Nella cattolicissima Croazia ustascia oltre un milione di Serbi, uomini, donne e bambini, furono massacrati dal 1941 al 1945, nei modi più crudeli. Unica loro colpa quella di essere ortodossi, cioè contrari alla Chiesa di Roma.
La maggior parte di questi massacri, oltre che nei campi di sterminio, avvenne nelle strade, nei villaggi, ovunque sotto gli occhi di tutti. Una follia omicida istigata dalla stampa cattolica e dai vescovi tuonanti dai pulpiti all’eccidio. Bande di assassini comandate da preti e da frati. Ai malcapitati prigionieri veniva imposto di abiurare e di convertirsi al cattolicesimo.

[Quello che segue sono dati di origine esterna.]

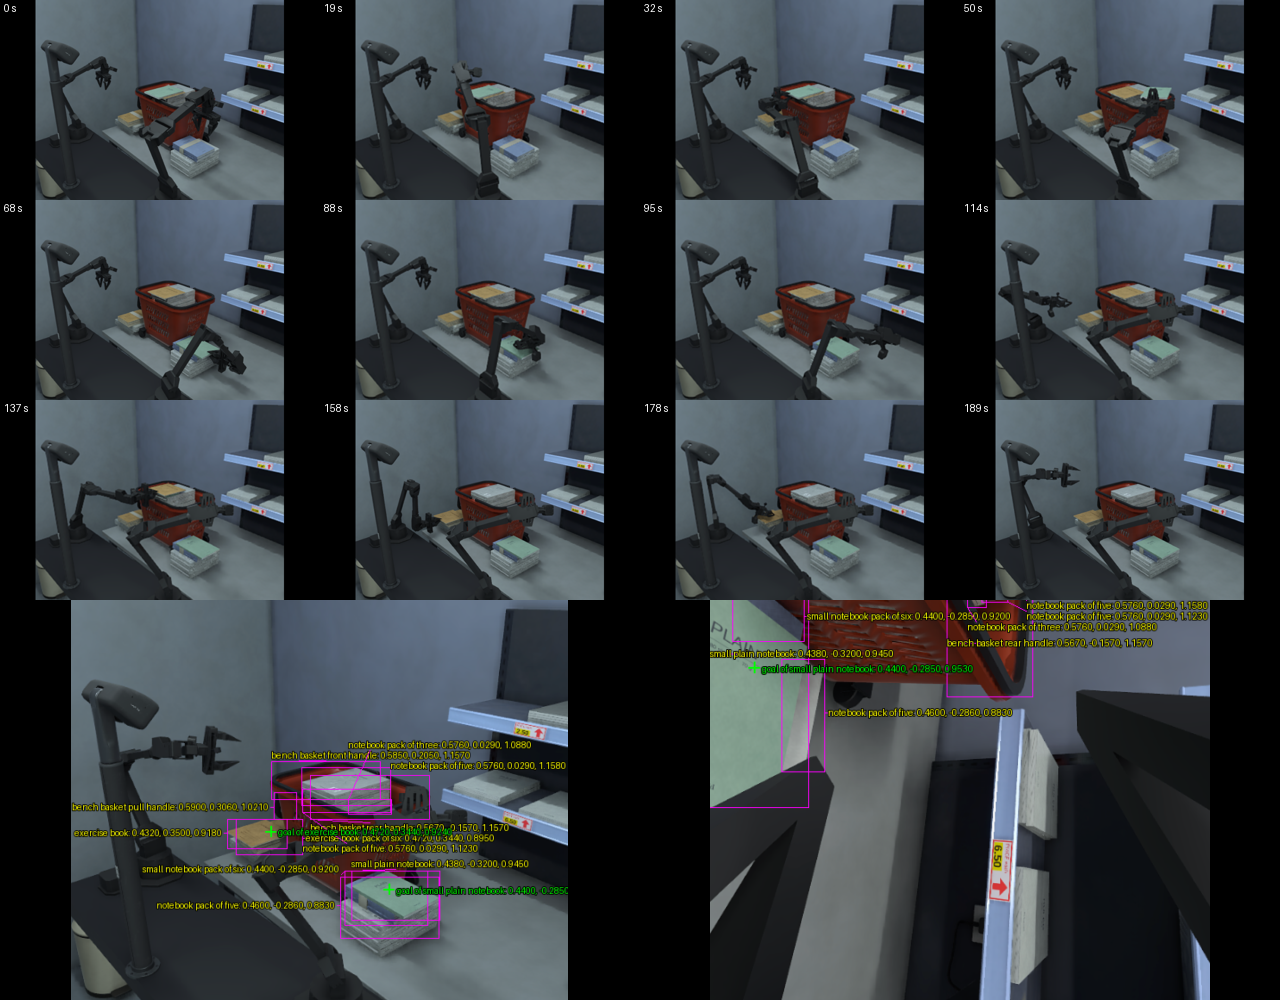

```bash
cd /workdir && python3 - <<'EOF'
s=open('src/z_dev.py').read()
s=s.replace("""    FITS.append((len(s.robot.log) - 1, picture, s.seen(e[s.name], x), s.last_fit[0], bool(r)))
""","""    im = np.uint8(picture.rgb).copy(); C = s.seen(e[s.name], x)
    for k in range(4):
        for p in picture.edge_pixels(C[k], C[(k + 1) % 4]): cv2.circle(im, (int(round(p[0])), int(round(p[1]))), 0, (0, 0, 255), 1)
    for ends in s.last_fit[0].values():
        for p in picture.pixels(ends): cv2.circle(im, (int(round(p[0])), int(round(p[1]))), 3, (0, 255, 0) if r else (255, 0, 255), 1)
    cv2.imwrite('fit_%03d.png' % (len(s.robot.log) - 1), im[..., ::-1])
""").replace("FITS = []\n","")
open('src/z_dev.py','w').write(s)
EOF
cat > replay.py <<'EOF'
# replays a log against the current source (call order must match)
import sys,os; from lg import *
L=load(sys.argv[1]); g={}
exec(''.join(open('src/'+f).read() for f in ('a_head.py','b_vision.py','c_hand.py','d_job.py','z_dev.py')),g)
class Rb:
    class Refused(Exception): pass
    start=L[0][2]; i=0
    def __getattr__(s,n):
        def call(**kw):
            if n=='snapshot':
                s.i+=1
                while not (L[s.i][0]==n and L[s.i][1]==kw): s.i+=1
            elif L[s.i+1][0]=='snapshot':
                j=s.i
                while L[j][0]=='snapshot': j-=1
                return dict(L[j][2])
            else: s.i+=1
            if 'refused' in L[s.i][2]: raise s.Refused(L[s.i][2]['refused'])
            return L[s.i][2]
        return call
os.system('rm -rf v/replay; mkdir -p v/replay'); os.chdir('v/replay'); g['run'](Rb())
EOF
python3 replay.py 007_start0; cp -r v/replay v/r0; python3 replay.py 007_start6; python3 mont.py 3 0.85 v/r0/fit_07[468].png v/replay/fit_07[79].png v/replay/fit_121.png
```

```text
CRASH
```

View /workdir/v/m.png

Conversioni collettive dopo le quali seguiva l’eccidio con i carnefici che gridavano: “Avete salvato l’anima, ma il vostro corpo ci appartiene”.
In quel contesto l’orda ustascia distrusse 292 chiese ortodosse, i cui beni vennero incamerati dalla Chiesa cattolica. Centinaia i religiosi ortodossi uccisi insieme ai cinque vescovi di questa chiesa. Ogni esecuzione un atto di efferata crudeltà. Valga per tutte la descrizione della fine di uno di questi: monsignor Dobrosavljevic, vescovo di Ototac, fu catturato con il figlio. Furono condotti vicino ad un pozzo e il ragazzo fu fatto a pezzi, a colpi di accetta, davanti agli occhi del padre, costretto a guardare. Furono quindi strappati al vescovo i capelli e la barba e, cavatigli gli occhi, venne finito a colpi di scure. Tutto ciò sotto gli occhi di Stepinac, intento a flirtare con il macabro governo ustascia.
Nel corso delle mie ricerche, sui luoghi dei delitti, tutti i testimoni da me intervistati sono stati concordi nel descrivermi le bande degli sterminatori con sempre al comando preti e frati francescani. Di questi indegni uomini di chiesa ho un elenco di 138 nomi nonché molte fotografie, in uno delle quale uno di essi regge per i capelli la testa tagliata ad un serbo. Bande di sacerdoti e vescovi criminali, aiutati dal Vaticano, nel dopoguerra, a fuggire all’estero. Tra questi Ante Pavelic, il capo di tutti questi mostri. Sono stato a Jasenovac dove 600mila veri martiri, uomini, donne e bambini, furono sterminati.
Camminando in quel campo dell’orrore, con le lacrime agli occhi, mentre mi tornavano in mente nomi di infelici già destinati all’oblio, ho pensato immodestamente di avere contribuito a far sì che il loro sacrificio non venisse dimenticato.
La distanza fra Banja Luka e Jasenovac è breve. Wojtyla, il Santo Padre di una Chiesa che molto spesso ha disatteso i dettami di Cristo, avrebbe fatto bene a percorrerla.